The Life that Springs
Aquatint, carborundum, deep etching, linocut and woodcut prints by
Anita Klein RE
Fred Cuming RA
Martyn Brewster ARE
Merlyn Chesterman RE
Sally McLaren RE
ceramics by Yo Thom
25 March – 13 May 2023
This is an exhibition about joie de vivre. We invite you to lift your heart with an exhibition of joyous colourful works of art made by some of the most brilliant printmakers working today. Everyday life, the land, sea, plants and trees are celebrated in different styles and techniques by five print-makers and in Yo Thom’s tactile irresistible ceramics and Petter Southall’s lyrical furniture.
If you would like an invitation to the opening on 25 March, please let us know on gallery@sladersyard.co.uk. Please follow the links above to view each artist’s work. They will appear there as soon as they are available to view and buy.

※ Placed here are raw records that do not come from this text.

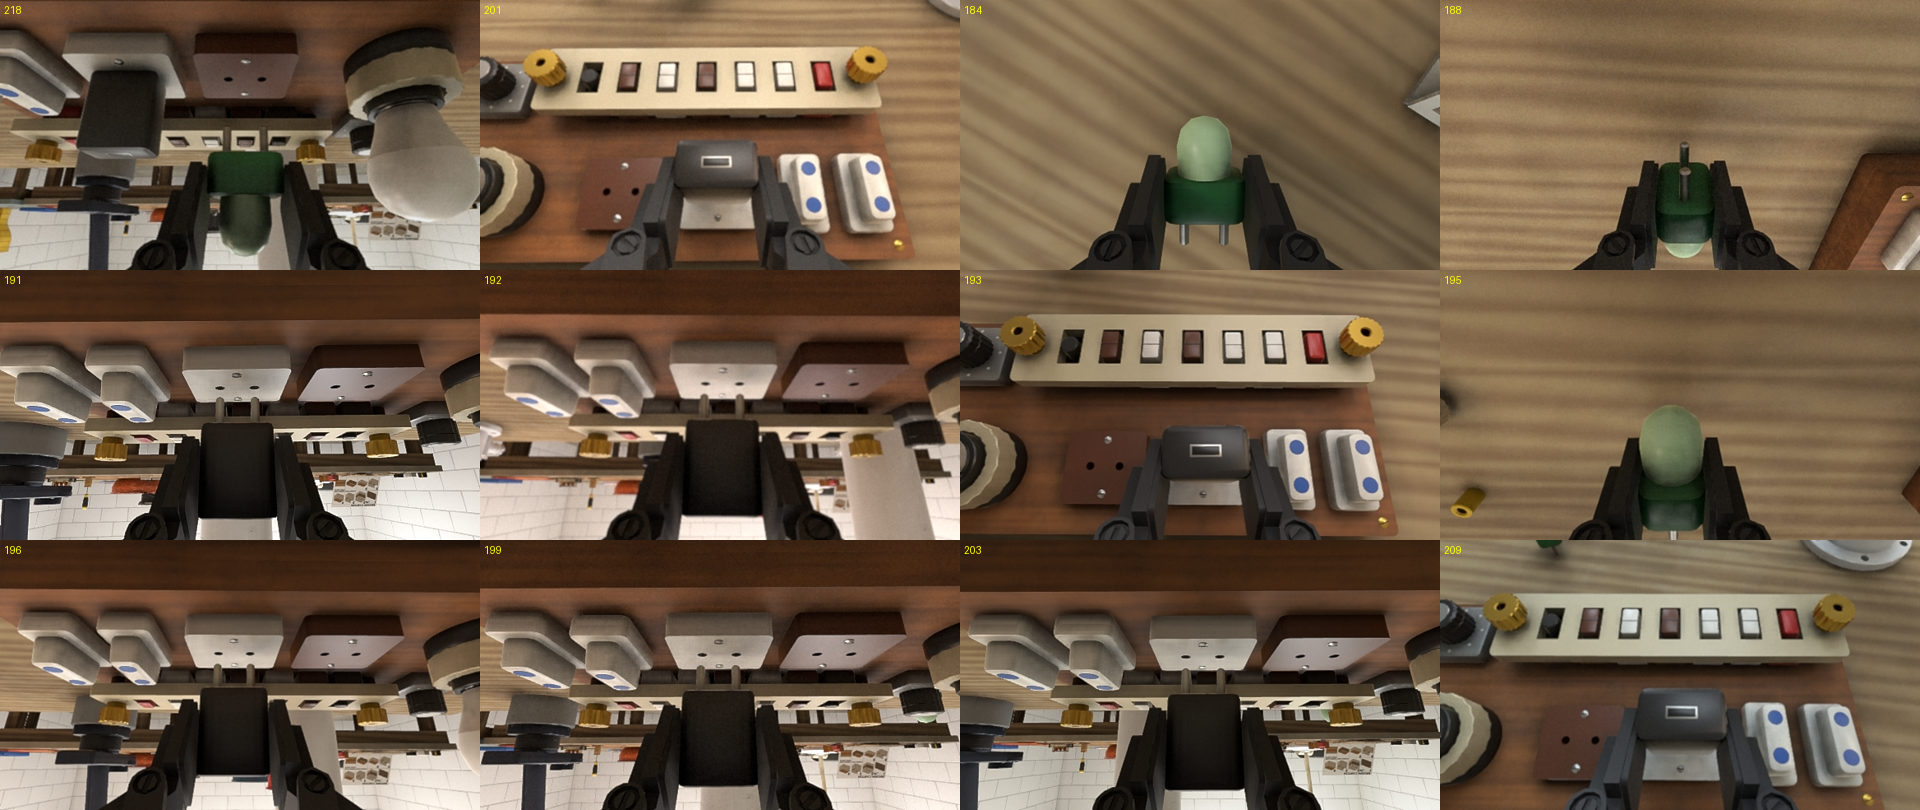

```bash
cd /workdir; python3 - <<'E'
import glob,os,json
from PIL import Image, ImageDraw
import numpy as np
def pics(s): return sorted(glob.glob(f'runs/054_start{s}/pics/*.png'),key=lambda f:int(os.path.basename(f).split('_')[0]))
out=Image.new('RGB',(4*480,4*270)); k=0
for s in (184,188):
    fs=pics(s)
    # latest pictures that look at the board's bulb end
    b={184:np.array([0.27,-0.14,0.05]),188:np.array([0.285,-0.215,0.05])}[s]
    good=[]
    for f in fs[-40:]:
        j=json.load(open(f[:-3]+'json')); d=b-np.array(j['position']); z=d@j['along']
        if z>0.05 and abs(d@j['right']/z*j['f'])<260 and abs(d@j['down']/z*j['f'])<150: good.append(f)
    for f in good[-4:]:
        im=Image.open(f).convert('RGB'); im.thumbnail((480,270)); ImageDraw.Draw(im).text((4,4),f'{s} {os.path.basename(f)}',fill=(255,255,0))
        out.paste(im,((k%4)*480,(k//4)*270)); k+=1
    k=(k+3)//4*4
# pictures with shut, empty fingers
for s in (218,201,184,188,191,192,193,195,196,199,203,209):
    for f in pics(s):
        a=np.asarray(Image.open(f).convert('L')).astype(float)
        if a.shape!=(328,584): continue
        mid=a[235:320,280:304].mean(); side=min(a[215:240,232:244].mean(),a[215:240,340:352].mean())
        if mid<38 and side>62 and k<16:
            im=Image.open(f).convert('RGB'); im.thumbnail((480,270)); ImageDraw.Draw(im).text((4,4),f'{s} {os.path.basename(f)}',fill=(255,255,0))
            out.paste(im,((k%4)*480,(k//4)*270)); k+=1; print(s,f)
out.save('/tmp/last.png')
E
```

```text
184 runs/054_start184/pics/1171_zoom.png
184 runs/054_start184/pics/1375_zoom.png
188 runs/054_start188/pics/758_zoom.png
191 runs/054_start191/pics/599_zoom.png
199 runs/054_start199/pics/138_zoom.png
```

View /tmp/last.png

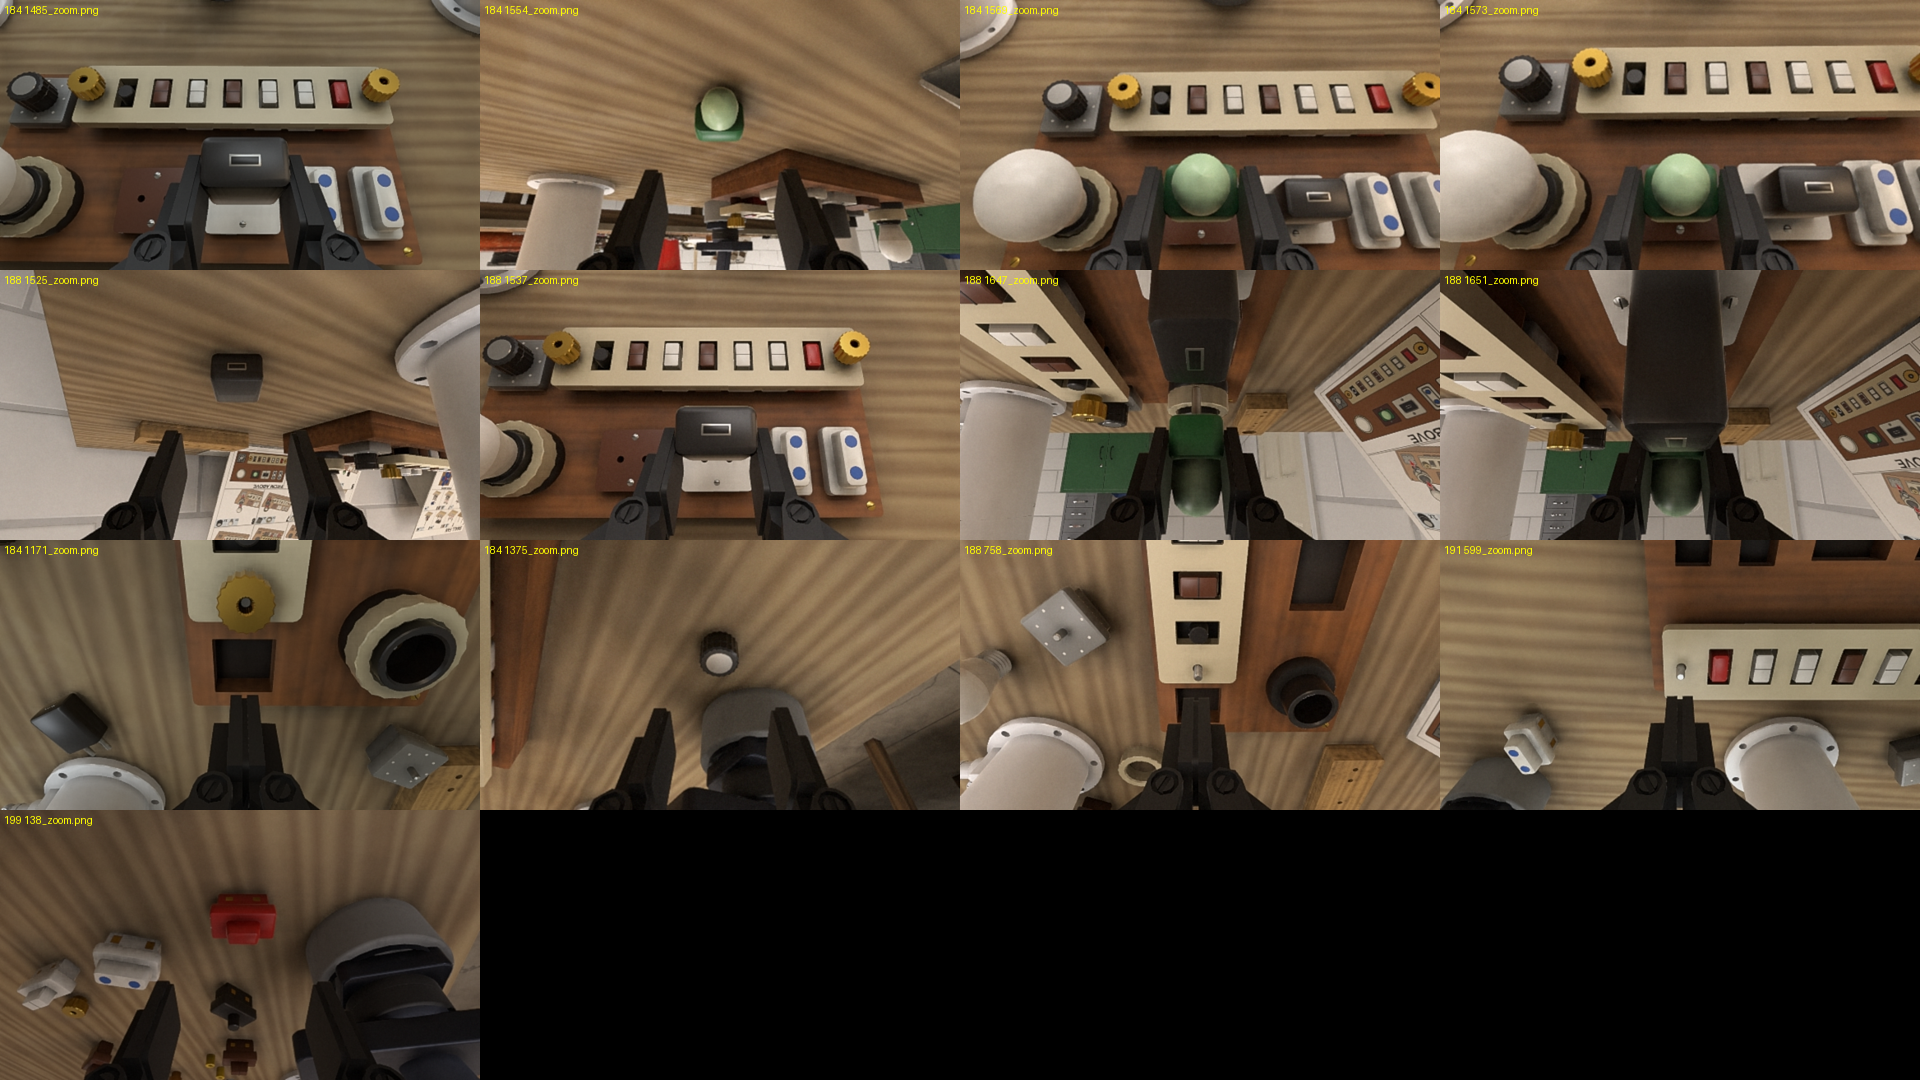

ANITA KLEIN’s prints express the deepest pleasures of everyone’es every day, the fleeting moments that make life worth living. The joy of holding a toddler in the swimming pool, of lying on a branch in dappled shade, simple and deeply felt pleasures are expressed in a straight-forward easy style that rings absolutely true. Her work is masterful, moving and brimming with joie de vivre.
Anita Klein studied at Chelsea and the Slade schools of art. She is a fellow and past president of the Royal Society of Painter Printmakers (RE) and her work is in many private and public collections in Europe, the USA and Australia, including Arts Council England, the V&A, the British Library and the British Museum. She divides her time between studios in London and Anghiari, Italy. We are delighted to show her prints here for the first time.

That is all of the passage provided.